Depending on the objective of your lesson, Spencer outlines four strategic frameworks for navigating generative AI in the classroom:

•    AI-Resistant: Zero use of AI tools by students, consciously focusing on human-only cognitive work.

•    AI-Assisted: Students do not use AI tools, but teachers utilise AI behind the scenes to differentiate instruction.

•    AI-Integrated: The specific learning outcomes drive intentional AI usage at both the student and teacher levels.

•    AI-Driven: Educators fundamentally re-imagine the entire learning ecosystem to adapt to a world of machine learning.

 

Why Design "AI-Resistant" Tasks?

While there is a place for technology integration, intentionally designing AI-resistant writing remains a vital pedagogical tool. Spencer highlights that the true value of this approach extends far beyond policing plagiarism.

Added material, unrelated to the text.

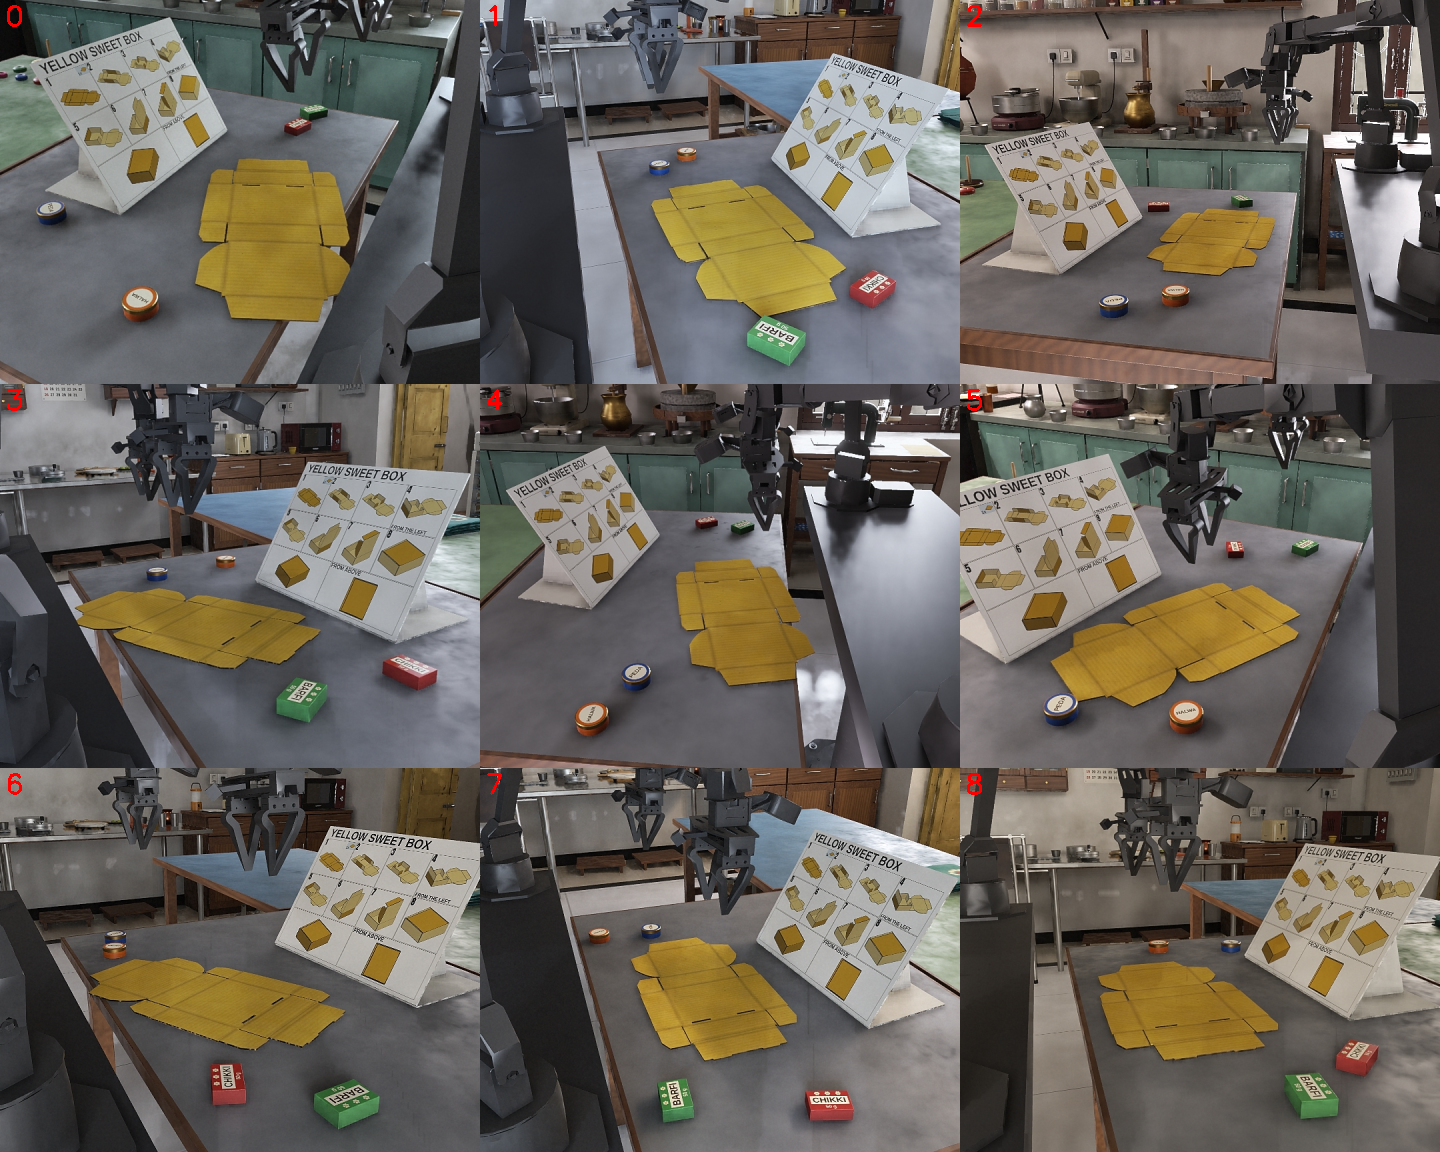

•    Combating Predictable Content: 

AI has made writing faster and easier, but it pushes output toward the generic and predictable. It frequently produces polished text that looks correct on the surface but lacks depth, a unique voice, and genuine thought.

•    Elevating the Human Element: 

The ultimate goal of AI-resistant writing is to protect human-centred communication so that student work stands out in stark contrast to automated "AI slop".

•    Writing as a Tool for Learning: 

Writing is not just a means of communicating what a student has already learned; it is a critical vehicle for learning through the process of writing itself.

 

The Bottom Line for Teachers

Instead of playing defence and focusing entirely on how to catch students using AI, we'd better spend our instructional energy on proactive design. By purposefully structuring our prompts and checkpoints before, during, and after the writing process, we can build assignments that inherently demand authentic, uniquely human thinking.